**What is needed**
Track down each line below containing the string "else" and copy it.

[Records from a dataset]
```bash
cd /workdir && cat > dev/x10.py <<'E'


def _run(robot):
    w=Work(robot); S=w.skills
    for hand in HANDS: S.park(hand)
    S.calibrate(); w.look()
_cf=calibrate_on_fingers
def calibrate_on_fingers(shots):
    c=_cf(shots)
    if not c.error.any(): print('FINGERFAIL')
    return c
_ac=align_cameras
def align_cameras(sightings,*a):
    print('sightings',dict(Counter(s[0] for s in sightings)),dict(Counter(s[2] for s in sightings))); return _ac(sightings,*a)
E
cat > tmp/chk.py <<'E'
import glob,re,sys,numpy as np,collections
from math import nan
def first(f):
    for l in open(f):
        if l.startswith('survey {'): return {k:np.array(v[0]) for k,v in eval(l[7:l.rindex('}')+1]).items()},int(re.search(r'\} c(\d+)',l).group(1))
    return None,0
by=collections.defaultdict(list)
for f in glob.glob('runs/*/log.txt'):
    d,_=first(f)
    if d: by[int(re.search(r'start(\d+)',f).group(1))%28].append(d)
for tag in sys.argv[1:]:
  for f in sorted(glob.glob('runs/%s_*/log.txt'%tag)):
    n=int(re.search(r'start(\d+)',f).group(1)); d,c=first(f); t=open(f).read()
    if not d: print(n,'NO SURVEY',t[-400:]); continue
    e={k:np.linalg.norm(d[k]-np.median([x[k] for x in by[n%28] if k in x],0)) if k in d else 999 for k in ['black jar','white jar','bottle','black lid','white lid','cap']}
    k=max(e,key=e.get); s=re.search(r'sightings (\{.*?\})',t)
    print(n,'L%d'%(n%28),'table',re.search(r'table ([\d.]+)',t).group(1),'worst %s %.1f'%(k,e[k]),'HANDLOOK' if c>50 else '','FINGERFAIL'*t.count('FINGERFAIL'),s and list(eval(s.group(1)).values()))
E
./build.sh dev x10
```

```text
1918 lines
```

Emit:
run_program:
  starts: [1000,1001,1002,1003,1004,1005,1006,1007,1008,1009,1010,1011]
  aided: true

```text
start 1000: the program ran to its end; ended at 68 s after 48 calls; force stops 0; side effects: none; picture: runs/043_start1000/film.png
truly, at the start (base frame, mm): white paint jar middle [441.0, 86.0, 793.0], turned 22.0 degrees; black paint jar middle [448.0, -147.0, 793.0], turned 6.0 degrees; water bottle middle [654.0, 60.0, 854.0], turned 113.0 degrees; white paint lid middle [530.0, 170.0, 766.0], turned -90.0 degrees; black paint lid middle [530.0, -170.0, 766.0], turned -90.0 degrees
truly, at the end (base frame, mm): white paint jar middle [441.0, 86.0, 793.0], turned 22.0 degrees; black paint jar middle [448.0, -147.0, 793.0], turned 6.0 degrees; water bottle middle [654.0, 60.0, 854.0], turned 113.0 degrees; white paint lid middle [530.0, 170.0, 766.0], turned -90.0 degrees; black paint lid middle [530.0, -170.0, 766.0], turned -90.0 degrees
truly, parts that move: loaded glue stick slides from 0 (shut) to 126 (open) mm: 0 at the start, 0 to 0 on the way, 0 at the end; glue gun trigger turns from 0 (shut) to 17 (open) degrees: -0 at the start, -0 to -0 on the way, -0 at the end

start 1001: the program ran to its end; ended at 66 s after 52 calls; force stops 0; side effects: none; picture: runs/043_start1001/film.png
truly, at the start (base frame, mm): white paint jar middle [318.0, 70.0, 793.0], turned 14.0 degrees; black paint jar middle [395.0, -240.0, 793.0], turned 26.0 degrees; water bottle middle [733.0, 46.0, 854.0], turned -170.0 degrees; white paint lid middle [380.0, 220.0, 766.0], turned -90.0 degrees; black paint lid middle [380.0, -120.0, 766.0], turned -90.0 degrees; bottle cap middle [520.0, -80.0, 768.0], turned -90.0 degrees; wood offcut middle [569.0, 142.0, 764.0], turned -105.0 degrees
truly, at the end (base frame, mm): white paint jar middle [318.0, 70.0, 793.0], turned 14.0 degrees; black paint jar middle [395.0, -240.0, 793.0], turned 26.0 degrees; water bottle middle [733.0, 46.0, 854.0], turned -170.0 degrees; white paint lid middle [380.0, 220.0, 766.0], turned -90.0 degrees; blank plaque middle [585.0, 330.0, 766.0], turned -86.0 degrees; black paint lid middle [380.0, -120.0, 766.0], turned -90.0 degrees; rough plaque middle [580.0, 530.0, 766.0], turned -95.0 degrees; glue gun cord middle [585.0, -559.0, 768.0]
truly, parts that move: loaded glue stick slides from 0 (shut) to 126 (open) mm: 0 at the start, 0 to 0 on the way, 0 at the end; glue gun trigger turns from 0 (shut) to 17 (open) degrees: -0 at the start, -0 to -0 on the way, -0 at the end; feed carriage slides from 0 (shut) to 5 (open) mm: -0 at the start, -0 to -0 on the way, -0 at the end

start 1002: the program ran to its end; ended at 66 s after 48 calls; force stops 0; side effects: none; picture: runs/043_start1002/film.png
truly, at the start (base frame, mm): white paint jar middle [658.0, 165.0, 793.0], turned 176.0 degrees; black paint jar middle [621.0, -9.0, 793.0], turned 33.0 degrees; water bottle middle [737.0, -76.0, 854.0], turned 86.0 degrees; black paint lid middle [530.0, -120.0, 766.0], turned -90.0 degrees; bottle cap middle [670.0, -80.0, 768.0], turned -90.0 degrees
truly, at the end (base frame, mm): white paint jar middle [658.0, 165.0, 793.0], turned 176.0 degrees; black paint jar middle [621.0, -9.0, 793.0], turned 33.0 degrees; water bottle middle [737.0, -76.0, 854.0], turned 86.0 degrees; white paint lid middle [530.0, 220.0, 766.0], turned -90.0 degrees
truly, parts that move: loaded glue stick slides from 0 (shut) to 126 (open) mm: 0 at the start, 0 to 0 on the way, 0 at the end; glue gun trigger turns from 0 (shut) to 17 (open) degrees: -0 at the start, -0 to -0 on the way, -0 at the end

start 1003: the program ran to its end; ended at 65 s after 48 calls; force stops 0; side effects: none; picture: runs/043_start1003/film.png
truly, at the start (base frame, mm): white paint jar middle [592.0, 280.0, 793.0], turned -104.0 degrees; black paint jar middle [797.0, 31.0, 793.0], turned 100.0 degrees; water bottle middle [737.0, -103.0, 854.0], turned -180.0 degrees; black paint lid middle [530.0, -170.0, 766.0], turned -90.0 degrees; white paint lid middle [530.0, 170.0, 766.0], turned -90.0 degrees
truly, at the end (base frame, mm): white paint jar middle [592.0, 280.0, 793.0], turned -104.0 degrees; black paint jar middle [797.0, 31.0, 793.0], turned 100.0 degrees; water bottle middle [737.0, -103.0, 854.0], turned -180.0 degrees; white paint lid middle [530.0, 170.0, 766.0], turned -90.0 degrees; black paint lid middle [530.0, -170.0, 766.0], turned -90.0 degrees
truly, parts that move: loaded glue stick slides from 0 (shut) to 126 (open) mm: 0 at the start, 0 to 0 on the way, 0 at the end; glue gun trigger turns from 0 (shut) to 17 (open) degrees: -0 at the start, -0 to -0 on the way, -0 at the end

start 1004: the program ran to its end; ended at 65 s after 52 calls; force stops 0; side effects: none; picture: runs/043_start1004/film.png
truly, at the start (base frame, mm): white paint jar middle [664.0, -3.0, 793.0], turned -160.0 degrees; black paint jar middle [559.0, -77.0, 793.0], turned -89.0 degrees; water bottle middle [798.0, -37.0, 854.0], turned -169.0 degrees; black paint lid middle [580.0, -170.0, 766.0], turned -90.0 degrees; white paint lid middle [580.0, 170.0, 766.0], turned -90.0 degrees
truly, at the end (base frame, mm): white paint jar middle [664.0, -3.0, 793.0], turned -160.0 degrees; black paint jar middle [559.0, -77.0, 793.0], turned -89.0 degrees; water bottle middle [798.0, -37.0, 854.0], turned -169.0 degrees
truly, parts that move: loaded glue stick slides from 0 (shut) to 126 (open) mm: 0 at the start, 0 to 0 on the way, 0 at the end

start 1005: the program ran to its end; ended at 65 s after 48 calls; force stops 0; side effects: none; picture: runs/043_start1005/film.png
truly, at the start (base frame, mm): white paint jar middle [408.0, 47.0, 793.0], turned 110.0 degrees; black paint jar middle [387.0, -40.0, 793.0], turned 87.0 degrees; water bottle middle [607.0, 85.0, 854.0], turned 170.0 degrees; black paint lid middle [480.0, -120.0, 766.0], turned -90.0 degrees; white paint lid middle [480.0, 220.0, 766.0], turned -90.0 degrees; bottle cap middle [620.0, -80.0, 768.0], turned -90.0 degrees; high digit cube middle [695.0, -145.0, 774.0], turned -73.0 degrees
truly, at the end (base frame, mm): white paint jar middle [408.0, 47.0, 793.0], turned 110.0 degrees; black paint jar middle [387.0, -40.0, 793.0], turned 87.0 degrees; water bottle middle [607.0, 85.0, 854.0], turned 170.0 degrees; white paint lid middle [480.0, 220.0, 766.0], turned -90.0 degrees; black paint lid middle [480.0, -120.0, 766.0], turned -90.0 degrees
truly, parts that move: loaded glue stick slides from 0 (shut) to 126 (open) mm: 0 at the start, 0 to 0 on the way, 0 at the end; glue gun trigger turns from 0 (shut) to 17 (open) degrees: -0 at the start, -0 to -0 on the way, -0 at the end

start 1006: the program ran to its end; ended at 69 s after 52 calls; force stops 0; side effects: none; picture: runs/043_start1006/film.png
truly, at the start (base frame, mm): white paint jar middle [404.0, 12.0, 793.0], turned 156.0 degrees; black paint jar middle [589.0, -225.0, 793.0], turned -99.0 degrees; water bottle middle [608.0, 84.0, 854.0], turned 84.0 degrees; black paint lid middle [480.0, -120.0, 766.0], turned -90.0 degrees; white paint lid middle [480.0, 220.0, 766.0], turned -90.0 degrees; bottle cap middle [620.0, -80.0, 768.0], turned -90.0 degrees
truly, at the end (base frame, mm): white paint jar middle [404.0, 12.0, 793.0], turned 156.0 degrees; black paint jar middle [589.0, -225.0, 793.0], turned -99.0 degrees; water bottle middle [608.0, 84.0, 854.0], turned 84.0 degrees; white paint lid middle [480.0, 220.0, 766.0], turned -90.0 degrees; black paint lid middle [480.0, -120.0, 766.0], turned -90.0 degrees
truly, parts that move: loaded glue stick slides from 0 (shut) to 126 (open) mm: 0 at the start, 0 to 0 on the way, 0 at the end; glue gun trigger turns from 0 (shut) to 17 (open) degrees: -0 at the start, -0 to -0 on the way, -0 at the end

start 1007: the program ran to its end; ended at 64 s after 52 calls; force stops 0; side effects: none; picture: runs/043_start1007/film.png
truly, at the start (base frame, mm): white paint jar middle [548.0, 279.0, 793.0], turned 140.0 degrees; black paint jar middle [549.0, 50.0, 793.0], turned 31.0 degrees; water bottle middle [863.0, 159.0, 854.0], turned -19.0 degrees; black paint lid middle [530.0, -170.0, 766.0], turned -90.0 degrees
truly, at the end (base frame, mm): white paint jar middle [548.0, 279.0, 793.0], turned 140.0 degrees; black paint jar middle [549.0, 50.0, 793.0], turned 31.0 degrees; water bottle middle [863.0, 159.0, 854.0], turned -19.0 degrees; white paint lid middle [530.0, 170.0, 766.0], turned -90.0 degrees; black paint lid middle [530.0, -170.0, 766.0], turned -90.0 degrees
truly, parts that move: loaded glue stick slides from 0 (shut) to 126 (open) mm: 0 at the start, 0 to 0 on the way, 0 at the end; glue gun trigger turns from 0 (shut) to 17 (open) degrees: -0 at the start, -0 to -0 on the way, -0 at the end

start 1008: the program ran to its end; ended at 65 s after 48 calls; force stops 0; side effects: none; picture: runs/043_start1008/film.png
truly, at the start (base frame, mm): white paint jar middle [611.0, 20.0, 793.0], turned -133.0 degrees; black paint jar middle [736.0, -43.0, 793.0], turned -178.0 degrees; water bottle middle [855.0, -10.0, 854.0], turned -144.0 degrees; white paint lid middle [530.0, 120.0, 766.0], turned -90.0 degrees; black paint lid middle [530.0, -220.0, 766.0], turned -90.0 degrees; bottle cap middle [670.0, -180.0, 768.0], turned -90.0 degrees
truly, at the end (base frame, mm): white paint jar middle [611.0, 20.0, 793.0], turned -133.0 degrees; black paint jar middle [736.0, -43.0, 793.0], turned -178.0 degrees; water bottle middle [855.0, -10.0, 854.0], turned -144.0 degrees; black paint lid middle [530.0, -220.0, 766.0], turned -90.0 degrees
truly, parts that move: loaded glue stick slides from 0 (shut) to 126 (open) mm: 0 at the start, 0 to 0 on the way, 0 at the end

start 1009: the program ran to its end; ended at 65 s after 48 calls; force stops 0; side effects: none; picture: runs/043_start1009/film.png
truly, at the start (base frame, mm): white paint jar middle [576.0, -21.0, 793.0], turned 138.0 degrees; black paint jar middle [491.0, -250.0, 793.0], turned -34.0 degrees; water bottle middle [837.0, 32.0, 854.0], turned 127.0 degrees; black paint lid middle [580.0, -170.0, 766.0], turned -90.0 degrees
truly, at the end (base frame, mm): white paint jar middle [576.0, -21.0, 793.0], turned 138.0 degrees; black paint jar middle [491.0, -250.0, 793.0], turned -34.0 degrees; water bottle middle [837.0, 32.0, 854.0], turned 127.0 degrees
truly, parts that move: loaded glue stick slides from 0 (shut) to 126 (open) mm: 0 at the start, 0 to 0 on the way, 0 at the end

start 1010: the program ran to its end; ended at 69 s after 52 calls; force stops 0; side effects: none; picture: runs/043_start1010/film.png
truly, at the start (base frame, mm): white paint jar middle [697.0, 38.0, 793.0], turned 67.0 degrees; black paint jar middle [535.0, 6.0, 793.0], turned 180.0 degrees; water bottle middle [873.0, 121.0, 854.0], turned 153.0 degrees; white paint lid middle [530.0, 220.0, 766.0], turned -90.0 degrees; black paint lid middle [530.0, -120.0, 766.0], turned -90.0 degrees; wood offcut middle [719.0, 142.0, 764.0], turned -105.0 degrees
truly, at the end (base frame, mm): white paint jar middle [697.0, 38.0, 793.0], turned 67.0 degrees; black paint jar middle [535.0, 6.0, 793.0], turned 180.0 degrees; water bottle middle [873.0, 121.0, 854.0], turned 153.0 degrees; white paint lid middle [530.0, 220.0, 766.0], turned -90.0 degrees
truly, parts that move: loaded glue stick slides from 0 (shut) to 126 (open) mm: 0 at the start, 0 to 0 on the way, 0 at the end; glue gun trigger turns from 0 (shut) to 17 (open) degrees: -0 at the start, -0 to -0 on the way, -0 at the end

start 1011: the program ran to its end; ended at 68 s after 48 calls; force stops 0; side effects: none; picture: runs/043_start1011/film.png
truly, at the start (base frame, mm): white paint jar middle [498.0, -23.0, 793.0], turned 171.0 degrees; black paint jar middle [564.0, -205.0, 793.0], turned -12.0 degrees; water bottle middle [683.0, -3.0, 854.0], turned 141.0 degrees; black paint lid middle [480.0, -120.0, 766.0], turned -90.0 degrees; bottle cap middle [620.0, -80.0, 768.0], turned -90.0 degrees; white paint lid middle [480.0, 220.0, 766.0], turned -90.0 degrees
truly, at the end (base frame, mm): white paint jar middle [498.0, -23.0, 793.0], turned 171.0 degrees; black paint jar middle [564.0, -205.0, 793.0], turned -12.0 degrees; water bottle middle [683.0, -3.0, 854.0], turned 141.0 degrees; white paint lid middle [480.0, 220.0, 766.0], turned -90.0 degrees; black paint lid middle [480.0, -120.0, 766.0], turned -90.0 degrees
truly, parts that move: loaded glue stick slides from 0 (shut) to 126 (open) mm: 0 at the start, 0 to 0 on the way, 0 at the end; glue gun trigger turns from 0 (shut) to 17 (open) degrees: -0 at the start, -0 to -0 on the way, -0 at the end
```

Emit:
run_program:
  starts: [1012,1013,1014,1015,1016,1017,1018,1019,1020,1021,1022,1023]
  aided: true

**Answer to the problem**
    e={k:np.linalg.norm(d[k]-np.median([x[k] for x in by[n%28] if k in x],0)) if k in d else 999 for k in ['black jar','white jar','bottle','black lid','white lid','cap']}
    print(n,'L%d'%(n%28),'table',re.search(r'table ([\d.]+)',t).group(1),'worst %s %.1f'%(k,e[k]),'HANDLOOK' if c>50 else '','FINGERFAIL'*t.count('FINGERFAIL'),s and list(eval(s.group(1)).values()))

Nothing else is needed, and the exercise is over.